The pattern is consistent across all four steps. The agents propose; humans dispose. The agents do the throughput-bound work — enumerating, classifying, cross-checking — at speeds the humans cannot match. The humans do the judgement-bound work — accepting, rejecting, contextualising. Neither does the other's job.
Why we say this out loud
Three reasons.
First, our clients are entitled to know how their deliverables are produced. A dossier with agentic steps in the workflow is not lower-quality than a dossier produced entirely by humans — but it is a different production process, with different failure modes. Pretending it is the same is a category error that will eventually show up as an unpleasant surprise.

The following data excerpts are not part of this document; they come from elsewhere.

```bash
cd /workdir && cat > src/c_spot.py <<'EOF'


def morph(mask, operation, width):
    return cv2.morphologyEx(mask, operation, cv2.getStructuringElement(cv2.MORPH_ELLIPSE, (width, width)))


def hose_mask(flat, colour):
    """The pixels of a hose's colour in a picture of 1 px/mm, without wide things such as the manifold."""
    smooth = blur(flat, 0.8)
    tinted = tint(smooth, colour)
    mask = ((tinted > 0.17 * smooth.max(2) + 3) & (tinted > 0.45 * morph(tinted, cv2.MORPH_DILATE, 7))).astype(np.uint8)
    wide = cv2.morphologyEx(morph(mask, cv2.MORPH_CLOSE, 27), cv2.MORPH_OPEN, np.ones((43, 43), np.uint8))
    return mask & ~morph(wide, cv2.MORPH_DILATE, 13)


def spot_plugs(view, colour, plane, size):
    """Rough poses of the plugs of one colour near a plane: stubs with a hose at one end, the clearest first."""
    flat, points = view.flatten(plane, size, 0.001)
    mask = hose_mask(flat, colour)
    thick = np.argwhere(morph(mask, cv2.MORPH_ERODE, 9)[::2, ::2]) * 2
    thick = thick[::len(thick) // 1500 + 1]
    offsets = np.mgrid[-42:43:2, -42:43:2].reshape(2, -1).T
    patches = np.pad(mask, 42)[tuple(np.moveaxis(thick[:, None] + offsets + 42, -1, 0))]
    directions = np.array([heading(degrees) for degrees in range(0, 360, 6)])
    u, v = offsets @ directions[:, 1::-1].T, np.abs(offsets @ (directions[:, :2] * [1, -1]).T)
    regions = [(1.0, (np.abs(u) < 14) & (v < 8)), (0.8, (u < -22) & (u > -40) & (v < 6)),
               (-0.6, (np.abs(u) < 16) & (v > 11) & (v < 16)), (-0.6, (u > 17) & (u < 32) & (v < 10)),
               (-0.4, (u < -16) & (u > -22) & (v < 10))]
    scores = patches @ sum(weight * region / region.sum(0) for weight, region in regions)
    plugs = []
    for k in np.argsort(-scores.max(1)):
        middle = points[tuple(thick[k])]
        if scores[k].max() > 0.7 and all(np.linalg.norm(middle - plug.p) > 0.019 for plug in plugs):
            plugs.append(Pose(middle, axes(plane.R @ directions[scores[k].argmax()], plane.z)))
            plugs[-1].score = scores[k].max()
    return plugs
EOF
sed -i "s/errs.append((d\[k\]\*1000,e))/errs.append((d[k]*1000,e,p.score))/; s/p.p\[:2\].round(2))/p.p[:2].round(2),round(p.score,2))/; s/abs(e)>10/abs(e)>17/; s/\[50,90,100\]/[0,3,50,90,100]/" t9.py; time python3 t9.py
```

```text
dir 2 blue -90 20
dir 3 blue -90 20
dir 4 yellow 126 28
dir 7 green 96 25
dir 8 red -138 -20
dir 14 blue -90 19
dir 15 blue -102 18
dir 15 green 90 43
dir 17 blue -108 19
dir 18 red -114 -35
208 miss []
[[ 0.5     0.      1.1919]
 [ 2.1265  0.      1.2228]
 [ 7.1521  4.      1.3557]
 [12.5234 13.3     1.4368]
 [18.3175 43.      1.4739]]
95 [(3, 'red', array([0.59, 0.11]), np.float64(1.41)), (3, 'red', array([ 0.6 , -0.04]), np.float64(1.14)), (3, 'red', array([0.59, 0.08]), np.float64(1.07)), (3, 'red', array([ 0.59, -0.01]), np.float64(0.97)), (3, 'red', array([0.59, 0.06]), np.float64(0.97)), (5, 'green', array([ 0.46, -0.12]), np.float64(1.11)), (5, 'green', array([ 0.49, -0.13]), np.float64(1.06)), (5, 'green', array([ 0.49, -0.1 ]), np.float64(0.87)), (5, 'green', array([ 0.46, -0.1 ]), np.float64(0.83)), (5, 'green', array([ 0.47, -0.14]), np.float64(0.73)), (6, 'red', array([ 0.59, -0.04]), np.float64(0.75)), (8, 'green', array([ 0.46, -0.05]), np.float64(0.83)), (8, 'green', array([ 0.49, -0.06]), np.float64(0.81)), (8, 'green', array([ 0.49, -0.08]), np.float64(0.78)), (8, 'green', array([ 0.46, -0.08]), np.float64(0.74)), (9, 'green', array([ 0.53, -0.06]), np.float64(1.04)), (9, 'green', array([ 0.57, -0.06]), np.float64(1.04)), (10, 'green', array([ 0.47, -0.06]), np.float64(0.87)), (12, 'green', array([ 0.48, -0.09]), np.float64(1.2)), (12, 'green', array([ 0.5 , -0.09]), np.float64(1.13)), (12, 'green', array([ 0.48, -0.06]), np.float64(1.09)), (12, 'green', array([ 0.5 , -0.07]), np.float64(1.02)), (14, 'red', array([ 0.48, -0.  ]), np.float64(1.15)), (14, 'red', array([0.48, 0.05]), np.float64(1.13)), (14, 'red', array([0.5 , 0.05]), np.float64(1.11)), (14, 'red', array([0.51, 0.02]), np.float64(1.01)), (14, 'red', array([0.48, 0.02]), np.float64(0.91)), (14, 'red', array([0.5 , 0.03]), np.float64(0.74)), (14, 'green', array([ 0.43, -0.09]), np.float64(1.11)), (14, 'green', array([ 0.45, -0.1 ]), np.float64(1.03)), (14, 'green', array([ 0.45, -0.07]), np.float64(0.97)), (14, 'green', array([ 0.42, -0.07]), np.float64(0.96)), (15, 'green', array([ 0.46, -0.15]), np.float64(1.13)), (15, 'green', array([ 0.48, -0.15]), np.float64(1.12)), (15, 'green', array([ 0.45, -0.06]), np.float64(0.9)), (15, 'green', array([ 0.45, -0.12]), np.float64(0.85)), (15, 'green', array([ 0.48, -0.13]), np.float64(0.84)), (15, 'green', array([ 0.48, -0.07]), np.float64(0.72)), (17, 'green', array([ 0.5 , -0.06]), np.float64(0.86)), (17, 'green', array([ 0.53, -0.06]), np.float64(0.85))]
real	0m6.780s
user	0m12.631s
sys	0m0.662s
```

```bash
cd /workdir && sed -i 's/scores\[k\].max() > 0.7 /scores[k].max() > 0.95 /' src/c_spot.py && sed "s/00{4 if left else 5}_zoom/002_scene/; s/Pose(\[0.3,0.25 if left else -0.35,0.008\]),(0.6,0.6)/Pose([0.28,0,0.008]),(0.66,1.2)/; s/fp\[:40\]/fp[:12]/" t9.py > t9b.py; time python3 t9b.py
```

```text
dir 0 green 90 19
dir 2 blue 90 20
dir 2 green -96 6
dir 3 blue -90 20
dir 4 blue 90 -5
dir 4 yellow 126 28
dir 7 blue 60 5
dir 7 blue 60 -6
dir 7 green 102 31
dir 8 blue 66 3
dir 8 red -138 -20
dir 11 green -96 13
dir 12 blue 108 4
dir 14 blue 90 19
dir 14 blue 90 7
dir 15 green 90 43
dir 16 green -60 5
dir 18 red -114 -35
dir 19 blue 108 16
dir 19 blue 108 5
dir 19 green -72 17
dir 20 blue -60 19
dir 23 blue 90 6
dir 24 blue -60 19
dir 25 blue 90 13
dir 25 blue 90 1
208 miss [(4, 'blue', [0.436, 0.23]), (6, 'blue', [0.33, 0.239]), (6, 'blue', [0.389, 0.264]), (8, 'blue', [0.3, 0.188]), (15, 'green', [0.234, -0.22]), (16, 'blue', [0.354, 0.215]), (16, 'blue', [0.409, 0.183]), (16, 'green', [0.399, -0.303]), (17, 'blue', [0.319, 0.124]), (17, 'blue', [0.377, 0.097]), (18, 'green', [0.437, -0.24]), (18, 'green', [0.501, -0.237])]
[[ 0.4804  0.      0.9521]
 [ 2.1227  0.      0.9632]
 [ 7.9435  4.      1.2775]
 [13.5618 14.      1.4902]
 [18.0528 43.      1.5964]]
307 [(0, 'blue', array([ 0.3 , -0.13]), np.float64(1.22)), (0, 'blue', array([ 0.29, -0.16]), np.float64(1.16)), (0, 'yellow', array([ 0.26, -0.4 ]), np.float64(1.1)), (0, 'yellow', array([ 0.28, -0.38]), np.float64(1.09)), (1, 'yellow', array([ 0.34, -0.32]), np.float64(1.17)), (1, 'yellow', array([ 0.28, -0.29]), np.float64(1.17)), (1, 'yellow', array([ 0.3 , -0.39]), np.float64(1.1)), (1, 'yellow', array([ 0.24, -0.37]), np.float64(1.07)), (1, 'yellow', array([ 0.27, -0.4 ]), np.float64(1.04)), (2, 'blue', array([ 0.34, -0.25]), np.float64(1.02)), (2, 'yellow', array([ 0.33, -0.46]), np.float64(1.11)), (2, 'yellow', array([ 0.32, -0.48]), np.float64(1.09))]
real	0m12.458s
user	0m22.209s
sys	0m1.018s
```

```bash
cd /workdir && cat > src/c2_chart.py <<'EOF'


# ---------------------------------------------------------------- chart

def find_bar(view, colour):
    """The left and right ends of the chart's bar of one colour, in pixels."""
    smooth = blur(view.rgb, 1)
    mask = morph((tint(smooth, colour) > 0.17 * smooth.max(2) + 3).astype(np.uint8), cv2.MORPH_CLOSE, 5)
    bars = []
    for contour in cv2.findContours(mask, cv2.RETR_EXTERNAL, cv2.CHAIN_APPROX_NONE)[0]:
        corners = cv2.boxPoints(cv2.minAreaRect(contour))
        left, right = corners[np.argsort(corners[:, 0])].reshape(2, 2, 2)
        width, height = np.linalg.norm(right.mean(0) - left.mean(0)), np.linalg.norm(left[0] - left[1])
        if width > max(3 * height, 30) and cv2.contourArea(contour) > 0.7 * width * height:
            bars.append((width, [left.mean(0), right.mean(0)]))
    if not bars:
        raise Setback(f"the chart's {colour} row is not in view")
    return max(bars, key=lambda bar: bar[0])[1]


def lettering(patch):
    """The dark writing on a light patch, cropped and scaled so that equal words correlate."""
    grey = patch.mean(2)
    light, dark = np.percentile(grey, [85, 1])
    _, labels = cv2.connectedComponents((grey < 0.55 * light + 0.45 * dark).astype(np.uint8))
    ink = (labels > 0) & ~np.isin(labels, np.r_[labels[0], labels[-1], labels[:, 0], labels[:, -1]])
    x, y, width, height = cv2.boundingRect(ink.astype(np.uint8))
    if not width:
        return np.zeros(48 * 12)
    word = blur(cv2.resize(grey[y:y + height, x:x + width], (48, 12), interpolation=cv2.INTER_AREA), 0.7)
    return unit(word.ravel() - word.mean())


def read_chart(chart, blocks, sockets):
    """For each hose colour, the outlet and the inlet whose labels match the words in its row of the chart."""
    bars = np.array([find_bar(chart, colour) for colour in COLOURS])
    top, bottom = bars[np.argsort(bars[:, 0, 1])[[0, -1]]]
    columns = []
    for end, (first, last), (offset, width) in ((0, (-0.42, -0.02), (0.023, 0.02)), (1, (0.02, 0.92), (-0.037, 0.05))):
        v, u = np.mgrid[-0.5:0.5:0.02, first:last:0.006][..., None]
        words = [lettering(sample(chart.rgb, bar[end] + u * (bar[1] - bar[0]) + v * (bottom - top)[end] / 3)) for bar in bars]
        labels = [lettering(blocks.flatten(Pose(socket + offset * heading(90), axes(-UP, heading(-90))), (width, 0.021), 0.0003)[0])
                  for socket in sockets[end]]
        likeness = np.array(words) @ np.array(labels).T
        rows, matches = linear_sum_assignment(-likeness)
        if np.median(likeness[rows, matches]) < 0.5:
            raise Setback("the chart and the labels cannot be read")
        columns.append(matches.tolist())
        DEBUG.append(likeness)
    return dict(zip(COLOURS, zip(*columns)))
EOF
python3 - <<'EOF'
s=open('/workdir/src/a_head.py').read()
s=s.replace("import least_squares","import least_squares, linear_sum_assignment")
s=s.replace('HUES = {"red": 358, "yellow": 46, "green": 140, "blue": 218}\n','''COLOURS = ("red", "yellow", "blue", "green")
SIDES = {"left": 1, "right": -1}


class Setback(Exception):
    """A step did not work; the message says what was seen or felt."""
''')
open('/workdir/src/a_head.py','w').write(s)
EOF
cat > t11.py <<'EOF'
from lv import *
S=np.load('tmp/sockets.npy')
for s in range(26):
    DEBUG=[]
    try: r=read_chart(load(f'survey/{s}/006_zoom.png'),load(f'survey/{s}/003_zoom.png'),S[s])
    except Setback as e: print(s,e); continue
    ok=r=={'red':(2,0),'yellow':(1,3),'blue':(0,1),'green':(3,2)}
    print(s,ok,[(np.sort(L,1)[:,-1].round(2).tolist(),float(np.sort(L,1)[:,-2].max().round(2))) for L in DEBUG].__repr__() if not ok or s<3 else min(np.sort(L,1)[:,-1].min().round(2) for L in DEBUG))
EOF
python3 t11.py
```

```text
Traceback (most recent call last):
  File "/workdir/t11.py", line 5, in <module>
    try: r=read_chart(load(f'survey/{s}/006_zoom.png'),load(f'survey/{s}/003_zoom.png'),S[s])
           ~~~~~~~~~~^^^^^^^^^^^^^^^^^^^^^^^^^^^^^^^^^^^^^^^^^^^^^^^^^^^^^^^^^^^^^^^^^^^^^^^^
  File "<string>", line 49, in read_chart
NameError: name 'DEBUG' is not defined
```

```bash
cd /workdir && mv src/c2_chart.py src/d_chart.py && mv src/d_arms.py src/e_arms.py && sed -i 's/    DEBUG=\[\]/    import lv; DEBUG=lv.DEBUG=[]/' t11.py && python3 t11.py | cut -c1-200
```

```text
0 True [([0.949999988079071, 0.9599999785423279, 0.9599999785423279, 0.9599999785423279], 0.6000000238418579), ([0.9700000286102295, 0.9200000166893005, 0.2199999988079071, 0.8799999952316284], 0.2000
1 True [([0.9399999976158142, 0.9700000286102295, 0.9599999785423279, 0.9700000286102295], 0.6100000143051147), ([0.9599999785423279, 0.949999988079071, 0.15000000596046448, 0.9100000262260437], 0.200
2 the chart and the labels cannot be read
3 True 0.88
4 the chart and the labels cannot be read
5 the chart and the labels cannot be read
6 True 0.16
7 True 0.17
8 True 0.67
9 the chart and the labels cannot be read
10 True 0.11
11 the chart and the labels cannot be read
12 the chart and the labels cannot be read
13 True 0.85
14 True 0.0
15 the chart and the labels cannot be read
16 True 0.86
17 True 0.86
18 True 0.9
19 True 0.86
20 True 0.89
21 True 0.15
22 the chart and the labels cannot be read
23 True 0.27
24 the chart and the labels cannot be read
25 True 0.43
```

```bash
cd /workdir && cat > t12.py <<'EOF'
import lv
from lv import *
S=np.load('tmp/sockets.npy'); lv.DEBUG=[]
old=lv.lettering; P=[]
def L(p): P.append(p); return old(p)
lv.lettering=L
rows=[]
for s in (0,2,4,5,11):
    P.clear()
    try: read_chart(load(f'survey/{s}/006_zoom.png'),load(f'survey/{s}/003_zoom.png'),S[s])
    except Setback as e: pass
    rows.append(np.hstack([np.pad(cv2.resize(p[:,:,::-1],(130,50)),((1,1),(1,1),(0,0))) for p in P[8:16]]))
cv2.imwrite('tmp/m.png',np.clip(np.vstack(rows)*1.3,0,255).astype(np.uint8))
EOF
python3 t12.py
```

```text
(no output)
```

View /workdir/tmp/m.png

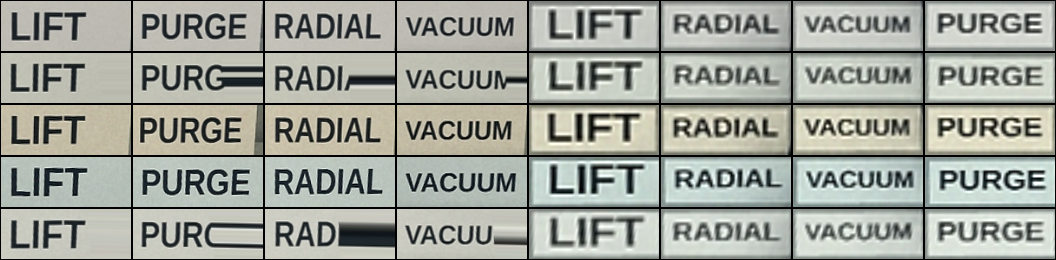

Second, we sell research about AI systems engineering. A consultancy that builds AI systems for clients but pretends not to use AI in its own work is making an architectural claim through the back door — that AI systems are too unreliable for serious research. We do not believe that. Our systems are reliable enough for our own research, with the discipline described above; they are also reliable enough for our clients' production deployments, with the same discipline applied. The internal practice and the external deliverable are consistent.
Third, the discipline transfers. The agents in our internal workflow are governed by the same provenance-first framework we apply to human researchers and to client agent systems. The framework does not care whether the entity producing an evidence row is human or model — it cares whether the row resolves to a verifiable source. That symmetry is the point. A consultancy whose internal AI use is governed by different rules than the systems it ships for clients is signalling that the rules are not really structural; they are marketing.
What the discipline actually looks like
The agents in our pipeline operate under three rules:
- No agent commits anything to the deliverable directly. Every agentic output is a candidate for a human review queue. The final dossier contains only items that survived review.
- Disagreements are logged. Every time a reviewer overrides an agent decision, the override is recorded with a brief reason. Periodically — currently weekly — we sample the override log to recalibrate the agents and update their prompting.
- Agent prompts are versioned alongside research. A claim produced under agent prompt v3.2 carries that version in its source row. If we later discover prompt v3.2 had a systematic bias, we can find every claim it influenced.
This is not most internal AI workflows. Most internal AI workflows have an agent step somewhere and a human at the end, with no logging in between. The deliverable looks the same; the auditability is not.
Why we will keep doing this in public
There is a comfortable position available to consultancies right now: do not use AI internally, and tell clients that your hand-crafted deliverables are superior to what AI-augmented competitors produce. There is a less comfortable position: use AI internally with discipline, say so, and let the clients judge whether the discipline produces better work than its absence.
We are taking the less comfortable position. Our deliverables are visibly produced by humans and agents in collaboration, with the agents disciplined by the same provenance framework as the humans. The result is what we are willing to be measured on. A consultancy unwilling to say what is in its workflow is a consultancy whose workflow is doing something it cannot defend.